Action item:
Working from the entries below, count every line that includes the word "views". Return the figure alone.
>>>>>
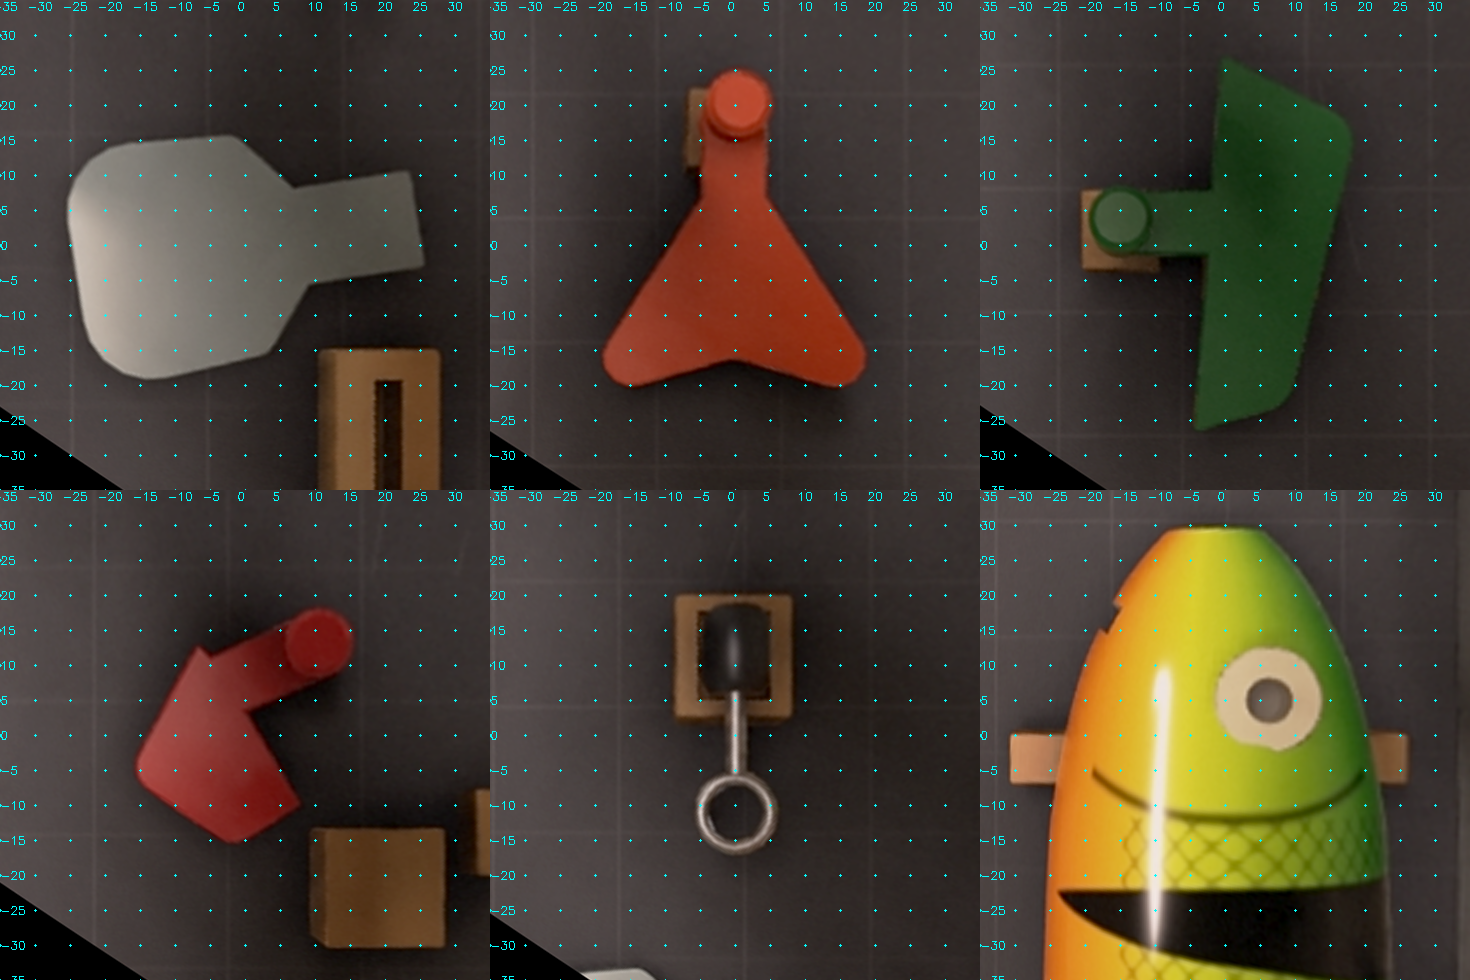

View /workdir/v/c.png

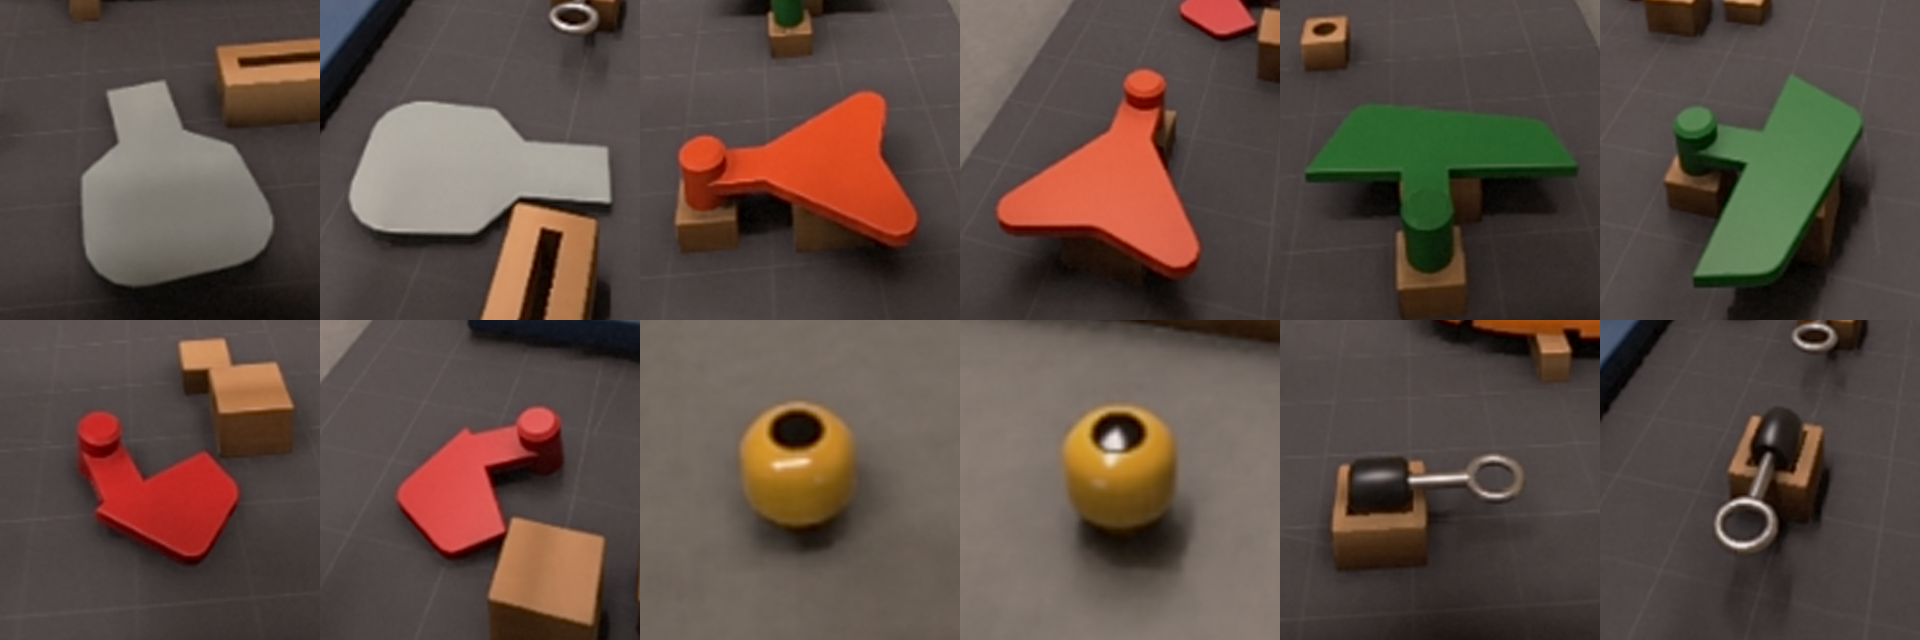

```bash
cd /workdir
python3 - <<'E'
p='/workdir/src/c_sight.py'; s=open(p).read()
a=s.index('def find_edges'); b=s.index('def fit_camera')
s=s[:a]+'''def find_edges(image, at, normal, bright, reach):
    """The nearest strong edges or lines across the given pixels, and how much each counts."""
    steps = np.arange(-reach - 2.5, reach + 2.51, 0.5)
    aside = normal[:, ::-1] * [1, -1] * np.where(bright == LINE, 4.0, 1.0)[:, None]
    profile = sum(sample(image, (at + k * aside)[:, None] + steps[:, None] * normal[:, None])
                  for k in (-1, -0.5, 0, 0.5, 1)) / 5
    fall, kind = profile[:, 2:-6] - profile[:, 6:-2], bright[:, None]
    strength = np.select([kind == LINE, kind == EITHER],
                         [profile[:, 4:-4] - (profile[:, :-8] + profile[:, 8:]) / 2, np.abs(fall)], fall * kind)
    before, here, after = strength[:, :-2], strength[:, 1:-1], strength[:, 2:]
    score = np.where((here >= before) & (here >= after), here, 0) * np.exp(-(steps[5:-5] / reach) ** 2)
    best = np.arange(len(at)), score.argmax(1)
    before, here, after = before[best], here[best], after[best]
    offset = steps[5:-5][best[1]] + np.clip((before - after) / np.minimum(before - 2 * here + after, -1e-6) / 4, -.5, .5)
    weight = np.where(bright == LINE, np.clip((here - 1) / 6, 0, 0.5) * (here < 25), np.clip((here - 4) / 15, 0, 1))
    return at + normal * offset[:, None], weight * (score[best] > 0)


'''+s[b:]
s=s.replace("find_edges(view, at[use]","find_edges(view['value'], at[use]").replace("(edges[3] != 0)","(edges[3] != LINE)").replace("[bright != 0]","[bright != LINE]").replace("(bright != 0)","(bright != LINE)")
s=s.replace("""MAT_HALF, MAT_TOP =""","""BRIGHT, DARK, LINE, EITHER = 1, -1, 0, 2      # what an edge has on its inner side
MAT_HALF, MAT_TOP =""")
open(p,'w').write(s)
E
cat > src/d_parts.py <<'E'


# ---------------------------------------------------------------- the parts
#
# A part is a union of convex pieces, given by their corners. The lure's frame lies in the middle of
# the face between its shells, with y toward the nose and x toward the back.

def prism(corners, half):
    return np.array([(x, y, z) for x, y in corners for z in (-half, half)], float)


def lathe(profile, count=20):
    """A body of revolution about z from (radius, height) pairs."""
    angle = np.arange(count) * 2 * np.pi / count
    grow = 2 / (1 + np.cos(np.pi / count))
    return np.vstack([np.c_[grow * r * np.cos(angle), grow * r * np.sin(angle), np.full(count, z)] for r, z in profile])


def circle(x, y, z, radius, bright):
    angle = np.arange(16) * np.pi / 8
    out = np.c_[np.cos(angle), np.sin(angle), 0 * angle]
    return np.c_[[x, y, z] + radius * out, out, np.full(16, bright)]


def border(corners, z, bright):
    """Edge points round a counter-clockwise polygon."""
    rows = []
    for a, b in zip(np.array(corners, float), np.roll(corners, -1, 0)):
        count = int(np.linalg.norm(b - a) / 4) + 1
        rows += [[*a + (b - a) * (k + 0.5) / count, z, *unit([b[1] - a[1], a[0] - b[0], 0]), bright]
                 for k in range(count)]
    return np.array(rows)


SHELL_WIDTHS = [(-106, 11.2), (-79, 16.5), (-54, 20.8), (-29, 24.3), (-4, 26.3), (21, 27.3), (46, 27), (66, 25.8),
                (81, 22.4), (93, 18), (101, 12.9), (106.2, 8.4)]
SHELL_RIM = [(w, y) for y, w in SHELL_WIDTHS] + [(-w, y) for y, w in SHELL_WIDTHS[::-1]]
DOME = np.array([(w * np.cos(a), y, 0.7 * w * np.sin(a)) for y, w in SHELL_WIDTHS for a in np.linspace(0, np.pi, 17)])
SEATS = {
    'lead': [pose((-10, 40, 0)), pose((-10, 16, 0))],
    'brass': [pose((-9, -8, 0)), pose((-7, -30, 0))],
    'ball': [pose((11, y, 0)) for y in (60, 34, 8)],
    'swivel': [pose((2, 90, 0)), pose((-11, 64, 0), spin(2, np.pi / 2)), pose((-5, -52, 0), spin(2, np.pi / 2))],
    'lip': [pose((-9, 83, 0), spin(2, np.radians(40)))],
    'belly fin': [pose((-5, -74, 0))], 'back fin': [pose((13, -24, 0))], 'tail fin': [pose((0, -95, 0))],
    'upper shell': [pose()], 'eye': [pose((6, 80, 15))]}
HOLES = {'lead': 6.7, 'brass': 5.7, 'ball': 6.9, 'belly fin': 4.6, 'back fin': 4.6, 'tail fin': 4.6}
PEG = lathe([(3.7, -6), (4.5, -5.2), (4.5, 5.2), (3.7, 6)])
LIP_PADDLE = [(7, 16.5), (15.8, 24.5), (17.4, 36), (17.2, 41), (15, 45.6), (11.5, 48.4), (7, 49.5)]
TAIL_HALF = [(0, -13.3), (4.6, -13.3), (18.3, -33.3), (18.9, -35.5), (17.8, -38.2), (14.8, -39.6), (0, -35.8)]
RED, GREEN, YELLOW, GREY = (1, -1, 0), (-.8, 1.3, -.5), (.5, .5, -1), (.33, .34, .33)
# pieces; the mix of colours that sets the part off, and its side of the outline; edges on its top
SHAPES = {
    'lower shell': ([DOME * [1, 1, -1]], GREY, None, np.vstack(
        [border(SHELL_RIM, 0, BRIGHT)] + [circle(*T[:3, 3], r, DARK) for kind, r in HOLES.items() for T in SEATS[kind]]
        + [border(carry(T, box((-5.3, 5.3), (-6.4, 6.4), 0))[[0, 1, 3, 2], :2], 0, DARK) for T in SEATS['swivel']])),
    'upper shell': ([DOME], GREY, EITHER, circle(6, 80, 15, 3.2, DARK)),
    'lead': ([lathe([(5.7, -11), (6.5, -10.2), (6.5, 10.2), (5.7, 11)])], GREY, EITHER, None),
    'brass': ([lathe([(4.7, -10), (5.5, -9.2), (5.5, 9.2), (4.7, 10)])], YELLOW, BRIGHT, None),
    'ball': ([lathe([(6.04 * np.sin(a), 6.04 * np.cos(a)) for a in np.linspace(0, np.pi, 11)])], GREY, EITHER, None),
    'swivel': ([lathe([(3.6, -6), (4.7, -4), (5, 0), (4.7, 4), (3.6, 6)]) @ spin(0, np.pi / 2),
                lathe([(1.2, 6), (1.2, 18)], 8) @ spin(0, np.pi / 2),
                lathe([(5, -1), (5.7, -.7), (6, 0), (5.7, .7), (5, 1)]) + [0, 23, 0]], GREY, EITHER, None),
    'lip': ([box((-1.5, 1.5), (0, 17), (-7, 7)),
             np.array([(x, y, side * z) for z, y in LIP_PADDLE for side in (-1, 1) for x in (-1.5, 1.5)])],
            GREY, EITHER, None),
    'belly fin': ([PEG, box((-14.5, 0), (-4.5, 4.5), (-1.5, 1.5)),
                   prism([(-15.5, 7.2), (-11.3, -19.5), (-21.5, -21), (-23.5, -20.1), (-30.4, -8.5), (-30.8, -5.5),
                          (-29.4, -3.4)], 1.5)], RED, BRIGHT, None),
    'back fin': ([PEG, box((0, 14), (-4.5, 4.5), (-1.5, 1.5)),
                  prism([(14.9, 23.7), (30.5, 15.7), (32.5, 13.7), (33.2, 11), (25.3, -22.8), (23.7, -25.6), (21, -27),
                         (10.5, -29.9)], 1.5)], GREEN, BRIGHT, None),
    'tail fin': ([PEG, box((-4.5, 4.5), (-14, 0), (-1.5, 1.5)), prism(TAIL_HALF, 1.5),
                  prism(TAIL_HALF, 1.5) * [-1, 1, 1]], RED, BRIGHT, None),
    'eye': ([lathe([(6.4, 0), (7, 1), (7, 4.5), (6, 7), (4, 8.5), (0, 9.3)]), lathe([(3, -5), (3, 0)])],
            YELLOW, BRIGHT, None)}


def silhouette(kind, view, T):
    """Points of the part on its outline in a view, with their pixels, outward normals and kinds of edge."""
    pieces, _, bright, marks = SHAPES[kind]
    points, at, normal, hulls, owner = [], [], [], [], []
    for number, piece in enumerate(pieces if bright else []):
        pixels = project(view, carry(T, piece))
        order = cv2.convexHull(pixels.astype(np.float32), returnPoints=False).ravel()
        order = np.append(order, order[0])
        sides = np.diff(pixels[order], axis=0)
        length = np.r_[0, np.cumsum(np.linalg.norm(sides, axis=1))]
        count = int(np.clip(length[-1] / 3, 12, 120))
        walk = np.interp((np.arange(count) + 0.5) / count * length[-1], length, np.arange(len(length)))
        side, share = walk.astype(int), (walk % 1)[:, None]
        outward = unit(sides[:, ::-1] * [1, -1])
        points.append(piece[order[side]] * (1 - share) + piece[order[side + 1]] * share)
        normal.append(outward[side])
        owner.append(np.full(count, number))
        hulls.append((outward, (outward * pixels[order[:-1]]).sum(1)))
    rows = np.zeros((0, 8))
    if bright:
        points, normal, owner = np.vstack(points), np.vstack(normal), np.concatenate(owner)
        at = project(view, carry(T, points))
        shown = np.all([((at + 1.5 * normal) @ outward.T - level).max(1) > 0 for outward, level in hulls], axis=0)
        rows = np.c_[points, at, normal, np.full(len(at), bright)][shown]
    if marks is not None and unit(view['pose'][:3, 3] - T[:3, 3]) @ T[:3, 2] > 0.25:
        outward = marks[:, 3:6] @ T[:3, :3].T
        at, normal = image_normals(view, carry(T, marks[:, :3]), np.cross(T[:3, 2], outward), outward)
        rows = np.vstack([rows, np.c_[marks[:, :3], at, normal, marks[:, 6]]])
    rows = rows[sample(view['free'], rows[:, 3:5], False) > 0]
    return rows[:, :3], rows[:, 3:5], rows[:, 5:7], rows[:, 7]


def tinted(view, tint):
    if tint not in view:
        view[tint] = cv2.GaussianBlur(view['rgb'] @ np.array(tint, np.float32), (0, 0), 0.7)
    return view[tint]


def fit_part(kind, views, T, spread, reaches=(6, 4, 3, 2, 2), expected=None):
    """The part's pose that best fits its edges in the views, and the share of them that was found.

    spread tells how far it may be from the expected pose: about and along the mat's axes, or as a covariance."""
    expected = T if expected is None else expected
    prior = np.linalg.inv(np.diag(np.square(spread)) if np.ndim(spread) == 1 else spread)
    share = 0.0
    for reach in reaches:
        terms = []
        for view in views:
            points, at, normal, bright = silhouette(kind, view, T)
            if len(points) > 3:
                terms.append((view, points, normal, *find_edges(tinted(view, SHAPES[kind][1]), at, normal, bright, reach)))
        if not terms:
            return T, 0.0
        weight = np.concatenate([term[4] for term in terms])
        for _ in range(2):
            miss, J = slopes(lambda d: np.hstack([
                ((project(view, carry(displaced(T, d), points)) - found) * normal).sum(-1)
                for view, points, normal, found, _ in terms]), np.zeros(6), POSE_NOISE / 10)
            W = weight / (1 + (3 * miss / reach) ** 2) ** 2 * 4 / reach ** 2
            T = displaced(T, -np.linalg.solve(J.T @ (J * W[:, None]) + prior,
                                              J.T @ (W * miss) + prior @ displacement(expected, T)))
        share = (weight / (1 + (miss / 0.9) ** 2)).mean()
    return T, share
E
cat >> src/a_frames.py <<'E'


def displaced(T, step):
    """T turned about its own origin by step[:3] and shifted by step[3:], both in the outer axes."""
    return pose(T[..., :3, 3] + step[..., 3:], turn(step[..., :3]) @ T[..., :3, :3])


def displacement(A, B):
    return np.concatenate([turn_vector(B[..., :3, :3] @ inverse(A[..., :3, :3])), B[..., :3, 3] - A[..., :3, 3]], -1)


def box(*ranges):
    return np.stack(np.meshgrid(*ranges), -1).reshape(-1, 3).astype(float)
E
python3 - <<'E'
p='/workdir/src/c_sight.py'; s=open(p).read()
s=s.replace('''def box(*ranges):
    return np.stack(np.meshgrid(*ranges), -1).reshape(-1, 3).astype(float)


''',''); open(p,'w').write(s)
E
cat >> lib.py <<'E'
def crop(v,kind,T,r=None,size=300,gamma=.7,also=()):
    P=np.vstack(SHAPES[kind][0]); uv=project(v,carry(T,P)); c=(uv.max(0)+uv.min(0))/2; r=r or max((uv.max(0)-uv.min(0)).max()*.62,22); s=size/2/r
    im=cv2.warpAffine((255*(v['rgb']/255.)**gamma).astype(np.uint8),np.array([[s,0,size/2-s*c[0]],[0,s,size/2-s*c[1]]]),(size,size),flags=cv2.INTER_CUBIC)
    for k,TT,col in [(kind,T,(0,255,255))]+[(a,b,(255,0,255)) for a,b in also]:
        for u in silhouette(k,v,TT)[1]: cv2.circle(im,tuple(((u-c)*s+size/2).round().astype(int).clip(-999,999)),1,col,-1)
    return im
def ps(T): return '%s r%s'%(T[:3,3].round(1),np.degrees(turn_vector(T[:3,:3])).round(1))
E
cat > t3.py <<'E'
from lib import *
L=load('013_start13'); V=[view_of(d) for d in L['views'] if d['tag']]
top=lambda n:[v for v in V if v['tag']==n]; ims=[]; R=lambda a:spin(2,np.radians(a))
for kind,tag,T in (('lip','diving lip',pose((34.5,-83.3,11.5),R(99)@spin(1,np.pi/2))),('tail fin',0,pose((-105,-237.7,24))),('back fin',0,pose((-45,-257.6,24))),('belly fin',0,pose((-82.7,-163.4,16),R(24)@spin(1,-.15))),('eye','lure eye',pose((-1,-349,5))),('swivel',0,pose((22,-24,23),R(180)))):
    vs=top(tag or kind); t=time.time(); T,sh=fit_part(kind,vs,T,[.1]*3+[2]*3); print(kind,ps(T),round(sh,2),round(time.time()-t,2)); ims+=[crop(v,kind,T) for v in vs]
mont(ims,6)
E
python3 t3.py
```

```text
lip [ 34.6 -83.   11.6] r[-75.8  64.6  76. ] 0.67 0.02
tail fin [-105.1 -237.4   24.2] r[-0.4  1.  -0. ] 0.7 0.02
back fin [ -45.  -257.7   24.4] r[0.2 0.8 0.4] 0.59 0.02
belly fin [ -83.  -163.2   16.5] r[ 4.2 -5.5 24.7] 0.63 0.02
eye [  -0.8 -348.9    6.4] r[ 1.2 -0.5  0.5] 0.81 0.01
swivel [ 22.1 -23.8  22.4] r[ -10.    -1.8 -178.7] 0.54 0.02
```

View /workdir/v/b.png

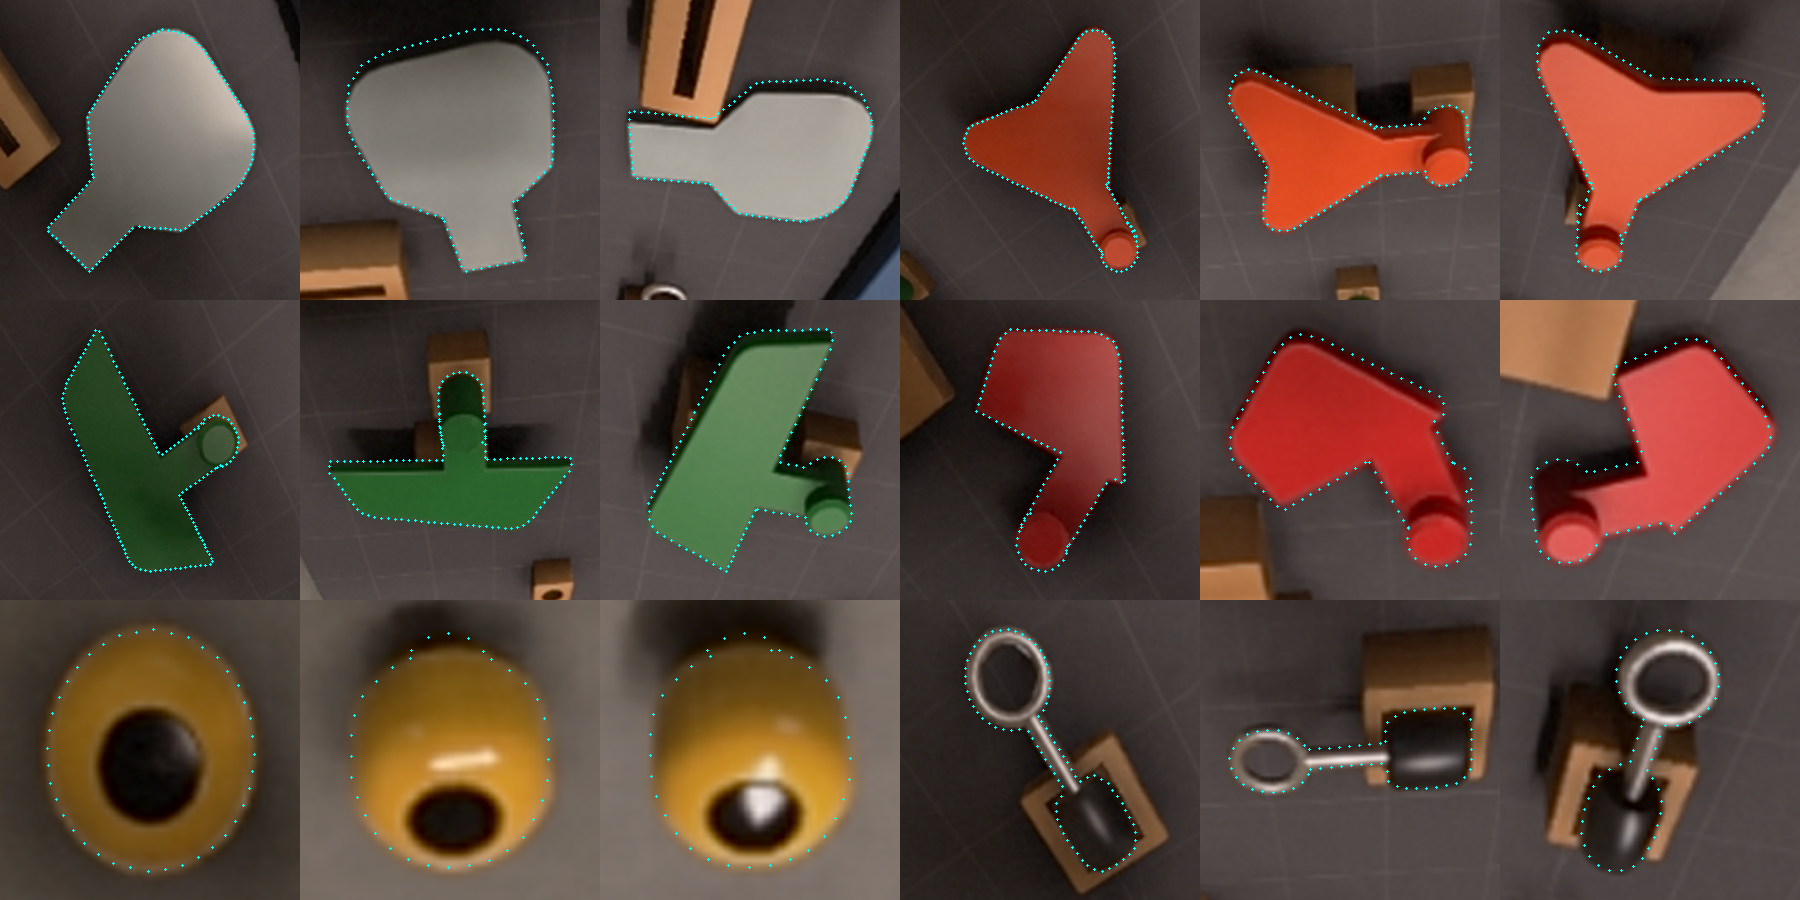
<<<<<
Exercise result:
4